Maria Patrona Bavariae (Latin for Maria, saviour of Bavaria; German: Maria, Beschützerin Bayerns; also, Pfarrkirche St. Michael) is a Roman-catholic and the only church in Ringelai.

== History ==
The first chapel was built in the 15th century as a side church of the main one in Perlesreut, dedicated to St. Michael. A church was built in 1749 to 1752 by the plans of Severin Goldberger (1695–1758), again dedicated to St. Michael. After plans were made to found a separate parish for Ringelai in 1894, a church building association was founded in New Year's eve of 1903 and later a parish hall. A cemetery was built in 1908 and 11 years later the construction of a new and bigger church was announced. German architect Michael Kurz planned the construction in 1919, finishing on November 22, 1920. As of now, the church has a side church in Neidberg called St. Heart of Jesus, built in 1923, serving as a chapel for the retirement home in Neidberg until 1989.

== Architecture and furnishing ==
The church has a hall made of unplastered stone masonry with a stitch cap vault,. It is plastered white on the inside, the architectural structural elements, such as the vault ribs are gray. The ceiling fresco shows Christ rising from the grave.

The church is equipped with three altars in baroque shapes. They are made of black marble and are richly decorated with ornamental decorative elements made of gold-plated stucco. The altarpiece of the main altar is a colored relief with a Madonna in a halo.
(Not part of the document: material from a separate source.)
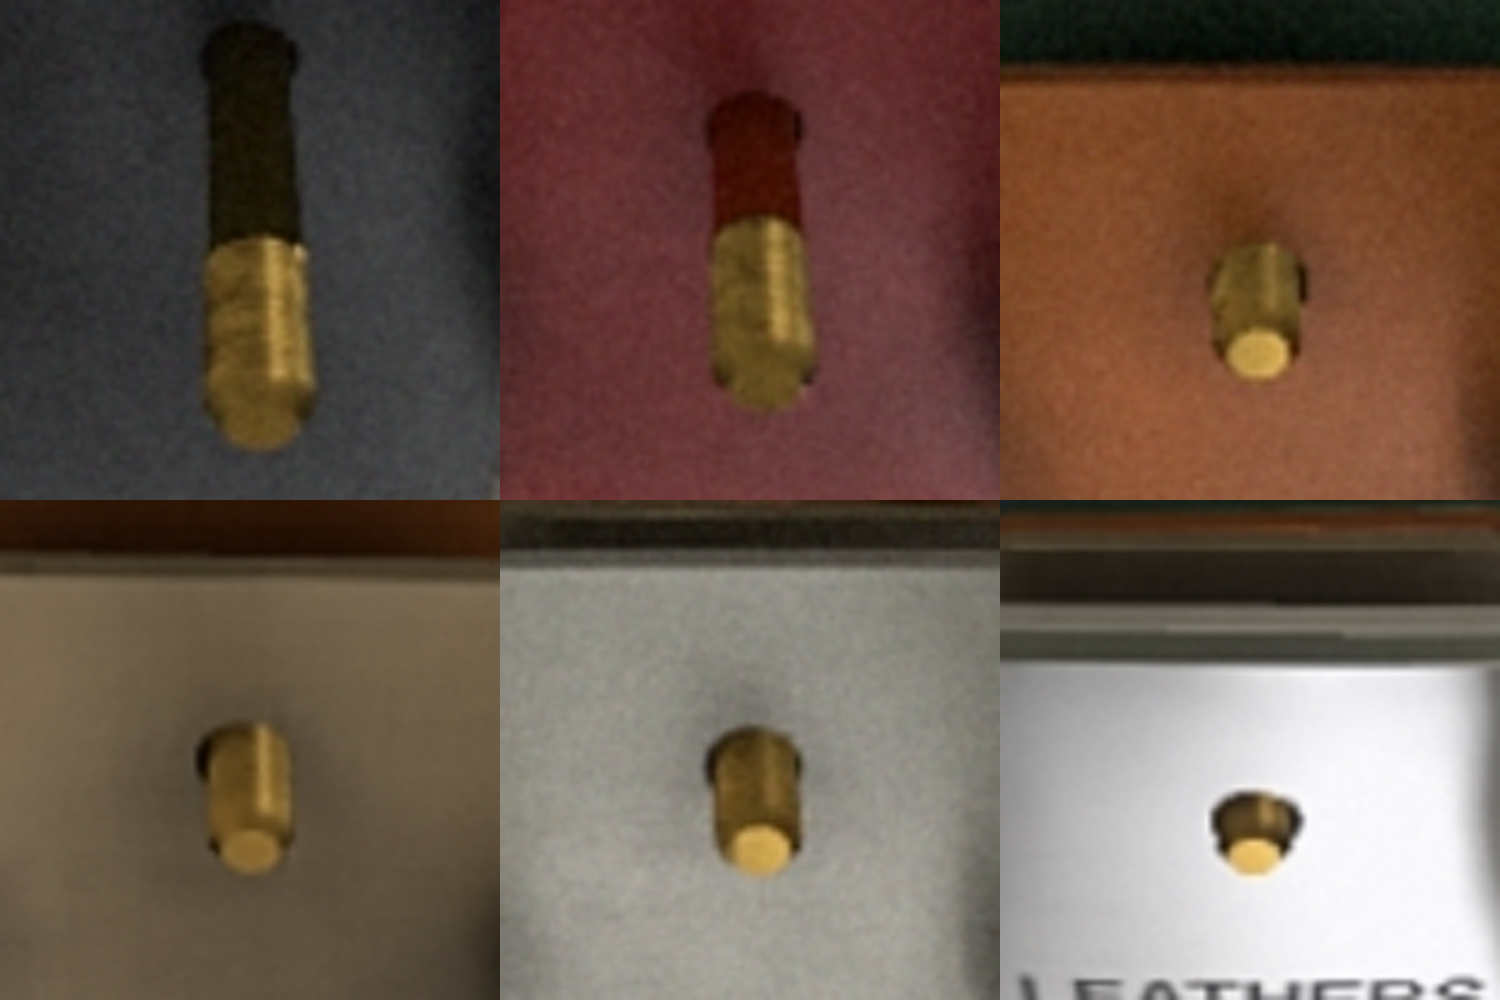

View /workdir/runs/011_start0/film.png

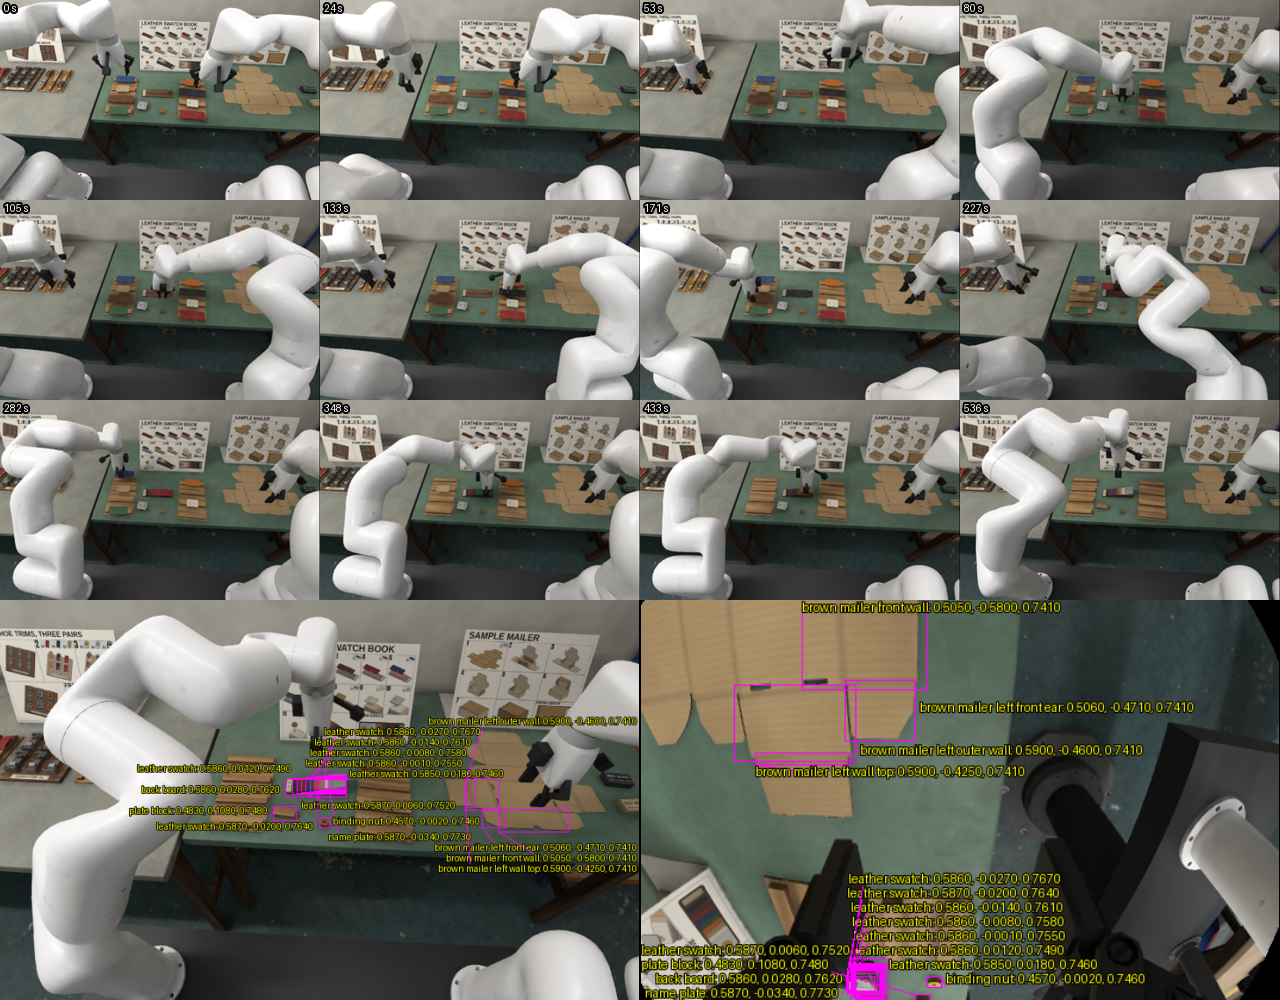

Next to the cemetery, the church grounds also have a parish hall and a small choir room.

=== Bells ===
There are four bells. The first bell is a bronze one from 1479, while the three other ones are from 1922 made of steel in Bochum.

== Priests ==
The first ever priest of the church was Josef Kainz from 1921 to 1937, the second one was Matthias Siglmüller from 1937 to 1941, the third Karl Scheuchenzuber from 1941 to 1948 and after him Leo Nentwich until 1953. As of 2024, the priest is Johannes Spitaler.